Shinsei was a Buddhist priest, parentage and birthdates unknown, who was (per the headnote of #556) active during the time of Ono no Komachi (see #113) and Abe no Kiyoyuki (see #456) in the mid-9th century. He has two poems in the Kokinshu. ¶ Bracken can be associated with any season, but is most commonly a spring topic for its edible fiddleheads. Its name, warabi, sounds like wara, "straw," + bi, "fire," and moyu can mean both "sprout" and "burn." I read the latter as a pivot-word (with both senses here rendered as "break out") though the statement makes only marginally more sense for doing so. Frankly, I don't see how this counts as "hiding" the topic word. Compare #249, which also plays with etymology but does it using kanji and less naivete.



454.  Ki Wet-Nurse

Bamboo grass, pine, loquat, banana leaf (sasa, matsu, biwa, bashôba)

isasame ni
toki matsu ma ni zo
hi wa henuru
kokorobase o-ba
hito ni mietsutsu
    While I, negligently,
waited for his time to come,
    the day has ended
-- even though that person knows
the true state of my feelings.


The parentage, personal name, and dates of this daughter of the Ki family are unknown, but she was wet-nurse to Emperor Yôzei (b. 869) so she was born probably around 850, and she received promotions in rank in 877 and 882 at the start and end of his reign, after which she disappears from the records.

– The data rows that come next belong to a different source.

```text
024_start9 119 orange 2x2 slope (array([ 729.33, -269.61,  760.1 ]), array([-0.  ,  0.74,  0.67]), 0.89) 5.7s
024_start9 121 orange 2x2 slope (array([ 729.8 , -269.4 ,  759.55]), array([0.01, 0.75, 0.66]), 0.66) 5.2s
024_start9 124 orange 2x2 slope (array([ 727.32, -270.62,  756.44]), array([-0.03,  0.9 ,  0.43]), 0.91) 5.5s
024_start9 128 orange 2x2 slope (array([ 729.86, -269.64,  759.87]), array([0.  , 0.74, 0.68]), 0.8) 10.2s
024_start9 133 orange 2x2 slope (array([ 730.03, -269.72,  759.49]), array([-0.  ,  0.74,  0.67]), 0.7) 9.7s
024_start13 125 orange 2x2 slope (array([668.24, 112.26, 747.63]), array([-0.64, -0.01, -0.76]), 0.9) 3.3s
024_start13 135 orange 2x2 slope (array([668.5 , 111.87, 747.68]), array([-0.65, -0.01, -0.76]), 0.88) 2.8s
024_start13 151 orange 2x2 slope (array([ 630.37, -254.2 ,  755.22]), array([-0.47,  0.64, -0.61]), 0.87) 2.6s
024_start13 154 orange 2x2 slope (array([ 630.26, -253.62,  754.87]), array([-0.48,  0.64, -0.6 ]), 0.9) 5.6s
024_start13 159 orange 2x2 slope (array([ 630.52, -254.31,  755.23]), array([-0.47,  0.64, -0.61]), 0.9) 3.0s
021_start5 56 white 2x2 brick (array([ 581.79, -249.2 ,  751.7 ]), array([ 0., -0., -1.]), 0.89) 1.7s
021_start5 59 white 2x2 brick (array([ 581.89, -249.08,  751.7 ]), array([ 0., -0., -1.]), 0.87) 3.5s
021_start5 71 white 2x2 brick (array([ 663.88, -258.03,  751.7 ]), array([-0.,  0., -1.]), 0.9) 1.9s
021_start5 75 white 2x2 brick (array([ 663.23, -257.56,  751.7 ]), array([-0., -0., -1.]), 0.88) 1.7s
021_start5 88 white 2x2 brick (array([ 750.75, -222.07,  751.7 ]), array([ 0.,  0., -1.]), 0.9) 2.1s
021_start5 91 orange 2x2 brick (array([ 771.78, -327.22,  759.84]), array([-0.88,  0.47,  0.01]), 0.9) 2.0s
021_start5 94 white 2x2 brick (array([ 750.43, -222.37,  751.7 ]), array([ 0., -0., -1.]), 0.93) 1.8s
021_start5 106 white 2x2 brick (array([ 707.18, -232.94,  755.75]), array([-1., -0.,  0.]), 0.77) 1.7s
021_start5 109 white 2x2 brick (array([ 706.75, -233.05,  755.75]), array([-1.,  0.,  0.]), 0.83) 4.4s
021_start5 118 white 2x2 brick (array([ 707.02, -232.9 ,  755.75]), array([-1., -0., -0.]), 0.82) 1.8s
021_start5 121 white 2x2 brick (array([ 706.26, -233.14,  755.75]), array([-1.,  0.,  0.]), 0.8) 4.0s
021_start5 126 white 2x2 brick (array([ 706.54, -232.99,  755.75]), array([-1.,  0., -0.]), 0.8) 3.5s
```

She has two poems in the Kokinshu. ¶ Textual issue: my base text has the non-word isazame in the first line, which is universally emended to isasame ("careless"/"without attention"). The plants arc wraps up with a couple show-off poems using multiple hidden topics, listed in the order used. Seasonality is all over the place with these and probably not worth detailing anyway, though some commentaries note these four may be linked by all having been used medicinally. "Of my feelings" is interpretive, as are "for his" and "to come."



455.  [Fujiwara no] Hyôe

Pear, jujube, walnut (nashi, natsume, kurumi)

ajikinashi
nageki na tsume so
uki koto ni
aikuru mi o-ba
sutenu mono kara
    This is tiresome.
Cease all your lamentations.
    It's not as if what's
been sacrificed is your lives
to come in this wretched affair.


Hyôe's dates and personal name are unknown, but she was a sister of Fujiwara no Koreoka (see #390n) and is said to have married Fujiwara no Tadafusa (see #196). Like both of them, she was probably active in the 890s -- her use-name seems to come from the Palace Guards (hyôe), to which her father (Fujiwara no Takatsune, mourned by Tsurayuki in #849) was appointed Intendent or head of one division in 890, so she probably came of age around that time. She has two poems in the Kokinshu. ¶ One last multi-plant showing-off, this time with bracing asperity. The traditional understanding is that the "wretched matter" is an illness, but I'm not entirely convinced because the coming is done mutually, suggesting plural lives.



456.  Abe no Kiyoyuki

Written on the day spring started in a place called Karakoto ("Chinese zither").

nami no oto no
kesa kara koto ni
kikoyuru wa
haru no shirabe ya
aratamaruramu
    As of this morning,
the sounds of waves that can be
    picked out and heard --
might it be the melody
of springtime has been renewed?


Born in 825, Kiyoyuki was a Chinese scholar and middling courtier who seems to have spent most of his time until 871 in the capital, after which he served in various provincial posts and governancies until his death in 900. He has two poems in the Kokinshu, the other which (#556) is a flirtation sent to Ono no Komachi. (His daughter also has a poem, #1055.) ¶ The third group of topics are all place names, organized by a general but not consistent progression of far from the capital to inside it. Karakoto, which is the hidden topic, is in modern Okayana Prefecture on the shore of the Inland Sea -- the poem's musical metaphor plays off its literal meaning, "Chinese koto" or zither. Lost in translation: "spring" was the name of a note in the traditional music scale. "Picked out" (translating koto ni, "especially") attempts to re-introduce some of this wordplay.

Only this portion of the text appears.